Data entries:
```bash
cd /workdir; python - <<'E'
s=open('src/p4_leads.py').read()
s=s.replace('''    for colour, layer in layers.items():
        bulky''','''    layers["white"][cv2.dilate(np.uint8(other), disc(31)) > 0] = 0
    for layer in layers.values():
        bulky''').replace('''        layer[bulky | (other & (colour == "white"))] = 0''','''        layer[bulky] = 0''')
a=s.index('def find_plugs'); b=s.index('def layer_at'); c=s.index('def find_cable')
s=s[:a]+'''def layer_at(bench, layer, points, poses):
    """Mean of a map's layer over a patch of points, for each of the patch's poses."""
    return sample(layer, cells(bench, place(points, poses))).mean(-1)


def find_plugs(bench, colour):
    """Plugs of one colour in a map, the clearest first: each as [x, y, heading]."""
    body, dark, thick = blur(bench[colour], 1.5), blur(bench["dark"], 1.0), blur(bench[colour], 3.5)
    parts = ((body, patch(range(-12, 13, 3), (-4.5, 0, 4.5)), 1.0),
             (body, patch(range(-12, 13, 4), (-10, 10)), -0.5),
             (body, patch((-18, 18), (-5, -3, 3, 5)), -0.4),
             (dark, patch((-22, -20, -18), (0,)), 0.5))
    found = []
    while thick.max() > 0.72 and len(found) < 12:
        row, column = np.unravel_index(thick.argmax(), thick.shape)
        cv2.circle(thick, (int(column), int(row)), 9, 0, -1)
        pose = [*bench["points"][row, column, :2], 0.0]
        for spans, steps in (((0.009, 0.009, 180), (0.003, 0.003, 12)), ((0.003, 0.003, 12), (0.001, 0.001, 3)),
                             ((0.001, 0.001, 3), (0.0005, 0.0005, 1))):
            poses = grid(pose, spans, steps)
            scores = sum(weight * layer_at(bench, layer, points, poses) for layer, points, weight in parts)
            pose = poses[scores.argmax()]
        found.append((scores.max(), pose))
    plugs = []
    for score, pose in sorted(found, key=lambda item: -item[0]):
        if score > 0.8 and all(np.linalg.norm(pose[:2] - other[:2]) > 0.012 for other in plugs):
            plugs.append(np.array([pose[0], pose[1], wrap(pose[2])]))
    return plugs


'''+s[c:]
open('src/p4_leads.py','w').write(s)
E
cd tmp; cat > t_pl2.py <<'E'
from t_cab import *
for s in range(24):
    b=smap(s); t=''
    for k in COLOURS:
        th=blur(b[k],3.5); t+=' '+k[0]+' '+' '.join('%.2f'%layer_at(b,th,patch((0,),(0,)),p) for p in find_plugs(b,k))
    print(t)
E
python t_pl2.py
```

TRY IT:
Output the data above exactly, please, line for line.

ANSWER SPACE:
```bash
cd /workdir; python - <<'E'
s=open('src/p4_leads.py').read()
s=s.replace('''    for colour, layer in layers.items():
        bulky''','''    layers["white"][cv2.dilate(np.uint8(other), disc(31)) > 0] = 0
    for layer in layers.values():
        bulky''').replace('''        layer[bulky | (other & (colour == "white"))] = 0''','''        layer[bulky] = 0''')
a=s.index('def find_plugs'); b=s.index('def layer_at'); c=s.index('def find_cable')
s=s[:a]+'''def layer_at(bench, layer, points, poses):
    """Mean of a map's layer over a patch of points, for each of the patch's poses."""
    return sample(layer, cells(bench, place(points, poses))).mean(-1)


def find_plugs(bench, colour):
    """Plugs of one colour in a map, the clearest first: each as [x, y, heading]."""
    body, dark, thick = blur(bench[colour], 1.5), blur(bench["dark"], 1.0), blur(bench[colour], 3.5)
    parts = ((body, patch(range(-12, 13, 3), (-4.5, 0, 4.5)), 1.0),
             (body, patch(range(-12, 13, 4), (-10, 10)), -0.5),
             (body, patch((-18, 18), (-5, -3, 3, 5)), -0.4),
             (dark, patch((-22, -20, -18), (0,)), 0.5))
    found = []
    while thick.max() > 0.72 and len(found) < 12:
        row, column = np.unravel_index(thick.argmax(), thick.shape)
        cv2.circle(thick, (int(column), int(row)), 9, 0, -1)
        pose = [*bench["points"][row, column, :2], 0.0]
        for spans, steps in (((0.009, 0.009, 180), (0.003, 0.003, 12)), ((0.003, 0.003, 12), (0.001, 0.001, 3)),
                             ((0.001, 0.001, 3), (0.0005, 0.0005, 1))):
            poses = grid(pose, spans, steps)
            scores = sum(weight * layer_at(bench, layer, points, poses) for layer, points, weight in parts)
            pose = poses[scores.argmax()]
        found.append((scores.max(), pose))
    plugs = []
    for score, pose in sorted(found, key=lambda item: -item[0]):
        if score > 0.8 and all(np.linalg.norm(pose[:2] - other[:2]) > 0.012 for other in plugs):
            plugs.append(np.array([pose[0], pose[1], wrap(pose[2])]))
    return plugs


'''+s[c:]
open('src/p4_leads.py','w').write(s)
E
cd tmp; cat > t_pl2.py <<'E'
from t_cab import *
for s in range(24):
    b=smap(s); t=''
    for k in COLOURS:
        th=blur(b[k],3.5); t+=' '+k[0]+' '+' '.join('%.2f'%layer_at(b,th,patch((0,),(0,)),p) for p in find_plugs(b,k))
    print(t)
E
python t_pl2.py
```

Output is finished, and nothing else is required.